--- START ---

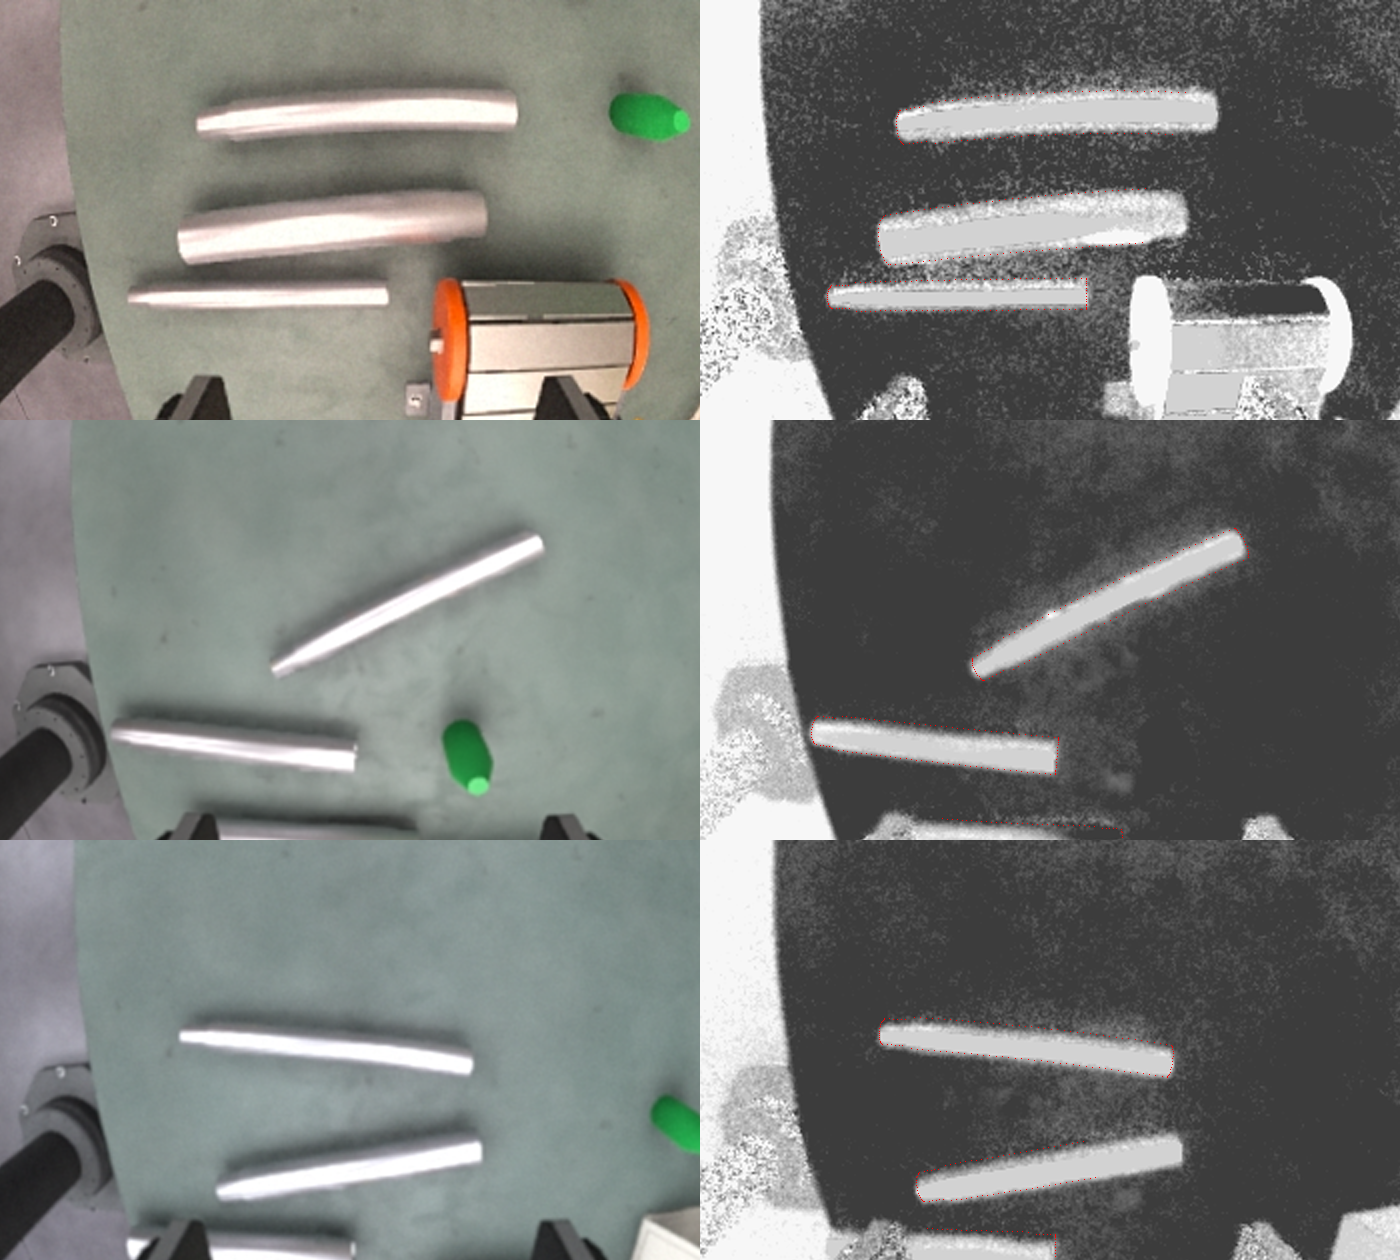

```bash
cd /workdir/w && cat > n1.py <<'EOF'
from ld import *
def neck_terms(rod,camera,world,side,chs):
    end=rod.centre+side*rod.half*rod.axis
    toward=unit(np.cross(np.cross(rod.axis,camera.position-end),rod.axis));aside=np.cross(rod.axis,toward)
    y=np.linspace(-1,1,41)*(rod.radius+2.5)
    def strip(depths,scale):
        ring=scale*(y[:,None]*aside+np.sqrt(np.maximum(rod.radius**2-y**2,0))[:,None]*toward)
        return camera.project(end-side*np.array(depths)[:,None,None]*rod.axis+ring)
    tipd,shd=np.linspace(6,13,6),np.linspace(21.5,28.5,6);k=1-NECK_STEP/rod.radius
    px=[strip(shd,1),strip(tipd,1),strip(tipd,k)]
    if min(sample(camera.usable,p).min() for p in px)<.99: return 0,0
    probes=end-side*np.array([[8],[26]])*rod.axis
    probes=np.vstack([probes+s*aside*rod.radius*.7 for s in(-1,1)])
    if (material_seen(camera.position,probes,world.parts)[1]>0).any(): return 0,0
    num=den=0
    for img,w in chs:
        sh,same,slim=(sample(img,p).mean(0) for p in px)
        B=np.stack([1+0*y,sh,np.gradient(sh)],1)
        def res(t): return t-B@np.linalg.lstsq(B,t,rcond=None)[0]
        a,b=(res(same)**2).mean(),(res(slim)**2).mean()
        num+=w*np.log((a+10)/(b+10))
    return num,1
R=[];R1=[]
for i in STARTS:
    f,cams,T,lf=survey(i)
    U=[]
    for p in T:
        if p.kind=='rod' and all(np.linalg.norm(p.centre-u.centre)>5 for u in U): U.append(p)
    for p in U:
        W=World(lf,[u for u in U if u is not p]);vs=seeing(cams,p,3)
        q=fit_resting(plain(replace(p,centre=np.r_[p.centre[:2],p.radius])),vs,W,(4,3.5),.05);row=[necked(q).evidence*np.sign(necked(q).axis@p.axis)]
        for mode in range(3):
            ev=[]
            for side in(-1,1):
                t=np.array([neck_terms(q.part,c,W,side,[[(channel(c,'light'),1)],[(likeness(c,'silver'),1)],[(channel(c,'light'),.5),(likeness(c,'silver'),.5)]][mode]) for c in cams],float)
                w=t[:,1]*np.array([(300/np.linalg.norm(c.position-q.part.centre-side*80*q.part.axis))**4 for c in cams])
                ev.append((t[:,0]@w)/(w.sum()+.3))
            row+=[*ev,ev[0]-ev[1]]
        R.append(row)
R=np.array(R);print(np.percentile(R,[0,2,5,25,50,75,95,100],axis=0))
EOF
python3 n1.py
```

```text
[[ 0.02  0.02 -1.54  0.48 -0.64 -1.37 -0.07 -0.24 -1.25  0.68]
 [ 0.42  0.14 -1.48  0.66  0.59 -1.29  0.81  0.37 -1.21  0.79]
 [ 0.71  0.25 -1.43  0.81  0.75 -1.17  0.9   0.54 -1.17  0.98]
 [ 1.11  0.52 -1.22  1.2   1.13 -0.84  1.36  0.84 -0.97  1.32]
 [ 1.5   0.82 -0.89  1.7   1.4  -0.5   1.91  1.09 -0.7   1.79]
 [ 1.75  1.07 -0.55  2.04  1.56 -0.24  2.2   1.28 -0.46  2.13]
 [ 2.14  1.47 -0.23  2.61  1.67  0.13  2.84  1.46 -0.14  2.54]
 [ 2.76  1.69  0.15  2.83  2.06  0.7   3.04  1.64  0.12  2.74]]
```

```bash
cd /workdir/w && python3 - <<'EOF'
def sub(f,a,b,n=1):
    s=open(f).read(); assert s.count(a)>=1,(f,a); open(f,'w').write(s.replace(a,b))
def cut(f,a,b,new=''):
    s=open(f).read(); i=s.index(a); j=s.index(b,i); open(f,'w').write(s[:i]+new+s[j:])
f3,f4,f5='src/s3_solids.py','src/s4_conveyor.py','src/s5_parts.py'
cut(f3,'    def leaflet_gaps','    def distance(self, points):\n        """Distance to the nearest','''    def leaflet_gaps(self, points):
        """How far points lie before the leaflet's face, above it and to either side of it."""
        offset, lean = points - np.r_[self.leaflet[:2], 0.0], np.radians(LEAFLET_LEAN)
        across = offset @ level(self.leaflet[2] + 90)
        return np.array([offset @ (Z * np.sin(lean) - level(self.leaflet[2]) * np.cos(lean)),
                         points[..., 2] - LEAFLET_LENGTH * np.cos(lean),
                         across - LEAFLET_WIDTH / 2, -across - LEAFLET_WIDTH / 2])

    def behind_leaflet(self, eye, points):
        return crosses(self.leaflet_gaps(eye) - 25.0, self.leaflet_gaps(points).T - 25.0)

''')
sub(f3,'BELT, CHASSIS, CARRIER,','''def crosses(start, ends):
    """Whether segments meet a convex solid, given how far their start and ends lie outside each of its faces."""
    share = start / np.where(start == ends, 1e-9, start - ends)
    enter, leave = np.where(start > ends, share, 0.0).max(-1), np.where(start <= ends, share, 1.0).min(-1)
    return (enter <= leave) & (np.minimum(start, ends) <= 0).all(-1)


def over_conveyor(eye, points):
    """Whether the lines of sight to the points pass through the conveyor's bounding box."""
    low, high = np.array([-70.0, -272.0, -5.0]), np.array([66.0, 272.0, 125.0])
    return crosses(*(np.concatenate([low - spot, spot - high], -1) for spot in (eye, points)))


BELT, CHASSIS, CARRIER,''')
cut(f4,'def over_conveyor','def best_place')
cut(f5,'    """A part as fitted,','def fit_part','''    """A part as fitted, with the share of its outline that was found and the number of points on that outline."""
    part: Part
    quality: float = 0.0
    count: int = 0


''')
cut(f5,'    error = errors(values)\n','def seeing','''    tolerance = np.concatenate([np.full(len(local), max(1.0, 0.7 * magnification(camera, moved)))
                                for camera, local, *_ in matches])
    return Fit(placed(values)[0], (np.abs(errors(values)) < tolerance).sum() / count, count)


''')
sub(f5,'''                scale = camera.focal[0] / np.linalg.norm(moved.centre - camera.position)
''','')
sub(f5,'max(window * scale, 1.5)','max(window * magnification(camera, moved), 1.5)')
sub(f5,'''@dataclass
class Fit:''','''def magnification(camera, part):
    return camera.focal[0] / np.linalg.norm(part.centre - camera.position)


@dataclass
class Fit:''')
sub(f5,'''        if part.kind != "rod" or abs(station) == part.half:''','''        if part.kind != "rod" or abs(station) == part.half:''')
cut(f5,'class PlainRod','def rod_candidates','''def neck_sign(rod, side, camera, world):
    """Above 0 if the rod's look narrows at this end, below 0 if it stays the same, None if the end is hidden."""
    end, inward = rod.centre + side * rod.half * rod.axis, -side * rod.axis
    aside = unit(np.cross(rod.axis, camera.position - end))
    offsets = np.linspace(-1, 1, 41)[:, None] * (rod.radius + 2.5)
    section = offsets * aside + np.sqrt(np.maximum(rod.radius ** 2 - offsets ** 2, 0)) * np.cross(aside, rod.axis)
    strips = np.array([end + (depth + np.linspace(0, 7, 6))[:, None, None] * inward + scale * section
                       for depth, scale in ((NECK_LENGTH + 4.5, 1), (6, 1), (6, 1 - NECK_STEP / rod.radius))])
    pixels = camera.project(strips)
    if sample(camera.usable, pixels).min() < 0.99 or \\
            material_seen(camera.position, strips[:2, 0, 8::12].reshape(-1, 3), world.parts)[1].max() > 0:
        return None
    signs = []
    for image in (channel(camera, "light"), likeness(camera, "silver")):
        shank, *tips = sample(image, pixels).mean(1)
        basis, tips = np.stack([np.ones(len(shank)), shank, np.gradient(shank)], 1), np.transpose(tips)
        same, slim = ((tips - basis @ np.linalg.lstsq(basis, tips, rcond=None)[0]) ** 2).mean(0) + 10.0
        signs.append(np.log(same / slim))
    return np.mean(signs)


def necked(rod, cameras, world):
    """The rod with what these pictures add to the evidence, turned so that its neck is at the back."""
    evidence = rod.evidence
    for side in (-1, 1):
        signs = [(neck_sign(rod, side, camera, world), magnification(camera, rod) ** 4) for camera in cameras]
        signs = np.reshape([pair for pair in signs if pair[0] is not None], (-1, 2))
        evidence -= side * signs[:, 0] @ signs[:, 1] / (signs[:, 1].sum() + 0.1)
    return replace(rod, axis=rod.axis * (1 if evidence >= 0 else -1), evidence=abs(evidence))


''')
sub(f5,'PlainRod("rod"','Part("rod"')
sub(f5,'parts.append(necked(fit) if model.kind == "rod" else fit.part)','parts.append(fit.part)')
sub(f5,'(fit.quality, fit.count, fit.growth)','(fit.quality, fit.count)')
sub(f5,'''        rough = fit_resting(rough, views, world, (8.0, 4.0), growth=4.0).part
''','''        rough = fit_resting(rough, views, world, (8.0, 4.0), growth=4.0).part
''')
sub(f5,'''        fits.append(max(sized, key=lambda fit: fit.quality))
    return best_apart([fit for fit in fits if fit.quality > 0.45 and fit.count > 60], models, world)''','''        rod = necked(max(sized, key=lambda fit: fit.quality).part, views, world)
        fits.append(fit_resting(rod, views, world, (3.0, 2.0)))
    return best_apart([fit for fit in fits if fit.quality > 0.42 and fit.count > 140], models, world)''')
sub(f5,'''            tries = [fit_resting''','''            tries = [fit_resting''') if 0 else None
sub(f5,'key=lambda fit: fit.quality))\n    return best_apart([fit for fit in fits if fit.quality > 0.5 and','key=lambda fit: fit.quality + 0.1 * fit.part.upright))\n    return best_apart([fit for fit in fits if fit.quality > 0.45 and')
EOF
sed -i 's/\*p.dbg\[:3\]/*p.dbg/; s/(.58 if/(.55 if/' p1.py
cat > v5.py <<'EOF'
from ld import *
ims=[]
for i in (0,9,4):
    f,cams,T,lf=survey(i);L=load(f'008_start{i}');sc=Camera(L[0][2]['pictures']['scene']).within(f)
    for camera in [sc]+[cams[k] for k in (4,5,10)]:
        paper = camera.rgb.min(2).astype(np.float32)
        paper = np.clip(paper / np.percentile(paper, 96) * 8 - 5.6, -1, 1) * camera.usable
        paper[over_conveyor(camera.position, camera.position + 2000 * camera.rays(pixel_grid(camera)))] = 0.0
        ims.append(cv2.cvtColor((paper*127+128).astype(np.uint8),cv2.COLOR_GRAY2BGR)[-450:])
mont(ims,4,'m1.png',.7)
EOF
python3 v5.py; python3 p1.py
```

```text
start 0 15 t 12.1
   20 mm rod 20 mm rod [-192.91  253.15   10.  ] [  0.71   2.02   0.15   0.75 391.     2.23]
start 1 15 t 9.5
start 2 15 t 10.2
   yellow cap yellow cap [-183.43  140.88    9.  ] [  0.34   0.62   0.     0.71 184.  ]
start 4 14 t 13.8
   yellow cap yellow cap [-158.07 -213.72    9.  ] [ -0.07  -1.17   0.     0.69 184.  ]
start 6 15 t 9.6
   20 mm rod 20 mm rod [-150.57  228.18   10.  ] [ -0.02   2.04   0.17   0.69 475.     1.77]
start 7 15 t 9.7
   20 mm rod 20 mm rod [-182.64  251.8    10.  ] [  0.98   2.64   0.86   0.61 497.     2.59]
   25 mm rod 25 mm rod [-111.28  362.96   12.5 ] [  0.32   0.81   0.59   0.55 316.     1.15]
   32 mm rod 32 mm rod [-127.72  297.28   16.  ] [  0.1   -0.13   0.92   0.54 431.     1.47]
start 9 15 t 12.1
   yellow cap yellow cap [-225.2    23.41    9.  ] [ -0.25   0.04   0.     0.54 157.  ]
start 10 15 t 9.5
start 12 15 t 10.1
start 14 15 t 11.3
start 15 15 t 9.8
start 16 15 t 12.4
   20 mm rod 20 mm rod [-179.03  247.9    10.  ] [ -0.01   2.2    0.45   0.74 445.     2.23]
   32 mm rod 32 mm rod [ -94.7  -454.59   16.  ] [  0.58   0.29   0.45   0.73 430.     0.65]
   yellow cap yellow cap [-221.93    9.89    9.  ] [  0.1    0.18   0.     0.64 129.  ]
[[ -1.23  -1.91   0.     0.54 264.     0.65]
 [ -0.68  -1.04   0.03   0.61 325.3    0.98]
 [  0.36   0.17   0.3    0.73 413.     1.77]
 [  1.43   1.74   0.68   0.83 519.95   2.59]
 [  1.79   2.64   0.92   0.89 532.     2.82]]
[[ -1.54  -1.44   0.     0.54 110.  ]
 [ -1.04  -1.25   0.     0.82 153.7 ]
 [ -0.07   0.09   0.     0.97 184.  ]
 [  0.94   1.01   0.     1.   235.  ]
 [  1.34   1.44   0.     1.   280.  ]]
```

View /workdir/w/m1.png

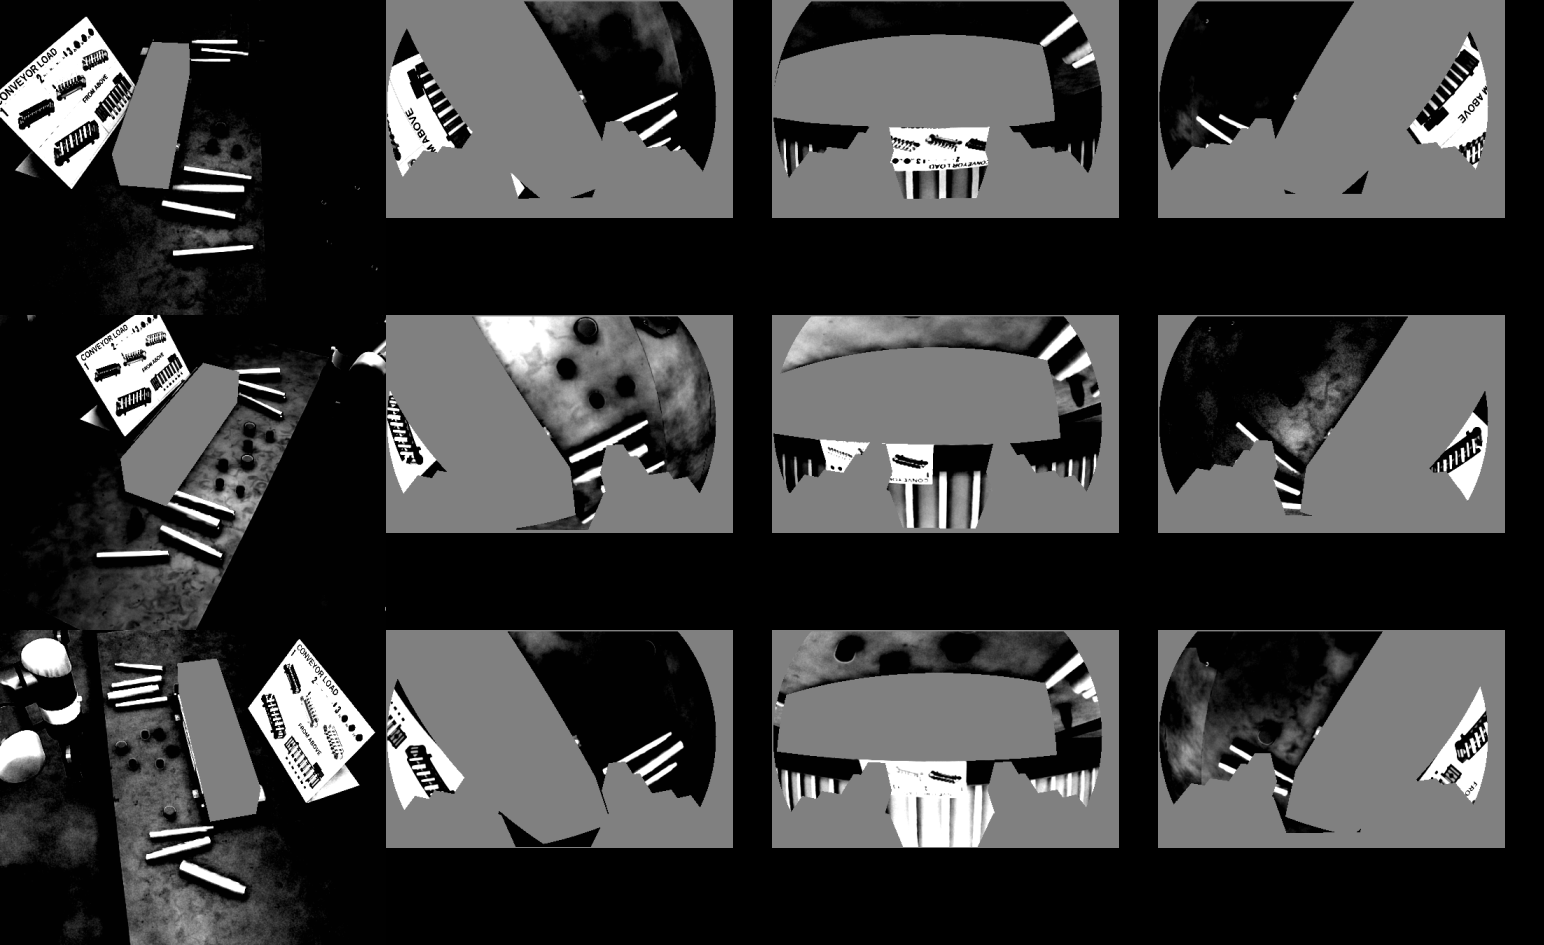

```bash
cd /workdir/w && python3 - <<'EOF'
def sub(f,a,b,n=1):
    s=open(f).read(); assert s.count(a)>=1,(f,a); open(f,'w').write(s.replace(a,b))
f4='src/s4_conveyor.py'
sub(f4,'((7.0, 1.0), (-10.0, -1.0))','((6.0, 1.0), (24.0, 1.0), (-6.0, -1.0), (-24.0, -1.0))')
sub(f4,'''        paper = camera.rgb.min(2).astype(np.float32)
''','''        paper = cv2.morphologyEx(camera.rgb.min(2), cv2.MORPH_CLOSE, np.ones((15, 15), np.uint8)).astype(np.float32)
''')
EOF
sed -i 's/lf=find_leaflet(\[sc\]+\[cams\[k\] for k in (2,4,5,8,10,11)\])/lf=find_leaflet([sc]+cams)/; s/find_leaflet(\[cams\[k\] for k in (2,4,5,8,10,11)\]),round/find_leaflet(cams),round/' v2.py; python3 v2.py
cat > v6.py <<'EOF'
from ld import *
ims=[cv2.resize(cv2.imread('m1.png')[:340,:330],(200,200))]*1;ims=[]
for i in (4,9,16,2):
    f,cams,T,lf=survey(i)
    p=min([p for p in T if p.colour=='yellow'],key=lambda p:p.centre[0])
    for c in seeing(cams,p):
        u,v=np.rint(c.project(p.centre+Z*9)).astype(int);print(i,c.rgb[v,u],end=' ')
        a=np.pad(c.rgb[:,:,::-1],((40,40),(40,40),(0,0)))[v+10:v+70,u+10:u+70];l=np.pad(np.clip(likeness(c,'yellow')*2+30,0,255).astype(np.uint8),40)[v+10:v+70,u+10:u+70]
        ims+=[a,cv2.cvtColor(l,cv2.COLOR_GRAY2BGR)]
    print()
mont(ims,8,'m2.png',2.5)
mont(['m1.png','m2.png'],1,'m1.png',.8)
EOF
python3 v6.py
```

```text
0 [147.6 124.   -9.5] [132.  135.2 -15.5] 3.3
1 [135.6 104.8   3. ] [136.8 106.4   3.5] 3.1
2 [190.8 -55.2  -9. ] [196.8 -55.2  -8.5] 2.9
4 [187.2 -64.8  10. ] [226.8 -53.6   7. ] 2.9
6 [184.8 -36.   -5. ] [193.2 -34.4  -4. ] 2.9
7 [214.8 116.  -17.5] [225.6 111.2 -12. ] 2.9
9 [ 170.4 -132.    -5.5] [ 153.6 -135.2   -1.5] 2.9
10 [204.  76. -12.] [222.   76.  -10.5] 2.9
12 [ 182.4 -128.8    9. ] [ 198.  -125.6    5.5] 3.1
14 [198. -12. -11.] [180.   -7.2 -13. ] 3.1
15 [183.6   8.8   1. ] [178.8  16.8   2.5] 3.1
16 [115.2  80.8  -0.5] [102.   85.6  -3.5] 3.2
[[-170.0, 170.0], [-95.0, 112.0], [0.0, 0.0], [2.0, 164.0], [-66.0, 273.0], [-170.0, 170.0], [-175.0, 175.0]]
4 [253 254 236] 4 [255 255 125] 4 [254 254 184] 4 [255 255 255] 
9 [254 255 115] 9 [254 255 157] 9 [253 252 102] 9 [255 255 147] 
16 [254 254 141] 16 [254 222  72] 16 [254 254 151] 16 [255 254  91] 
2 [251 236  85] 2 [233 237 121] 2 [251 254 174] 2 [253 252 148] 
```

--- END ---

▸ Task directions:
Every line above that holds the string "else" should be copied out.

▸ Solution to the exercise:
    return replace(rod, axis=rod.axis * (1 if evidence >= 0 else -1), evidence=abs(evidence))
sub(f5,'parts.append(necked(fit) if model.kind == "rod" else fit.part)','parts.append(fit.part)')
sub(f5,'''            tries = [fit_resting''','''            tries = [fit_resting''') if 0 else None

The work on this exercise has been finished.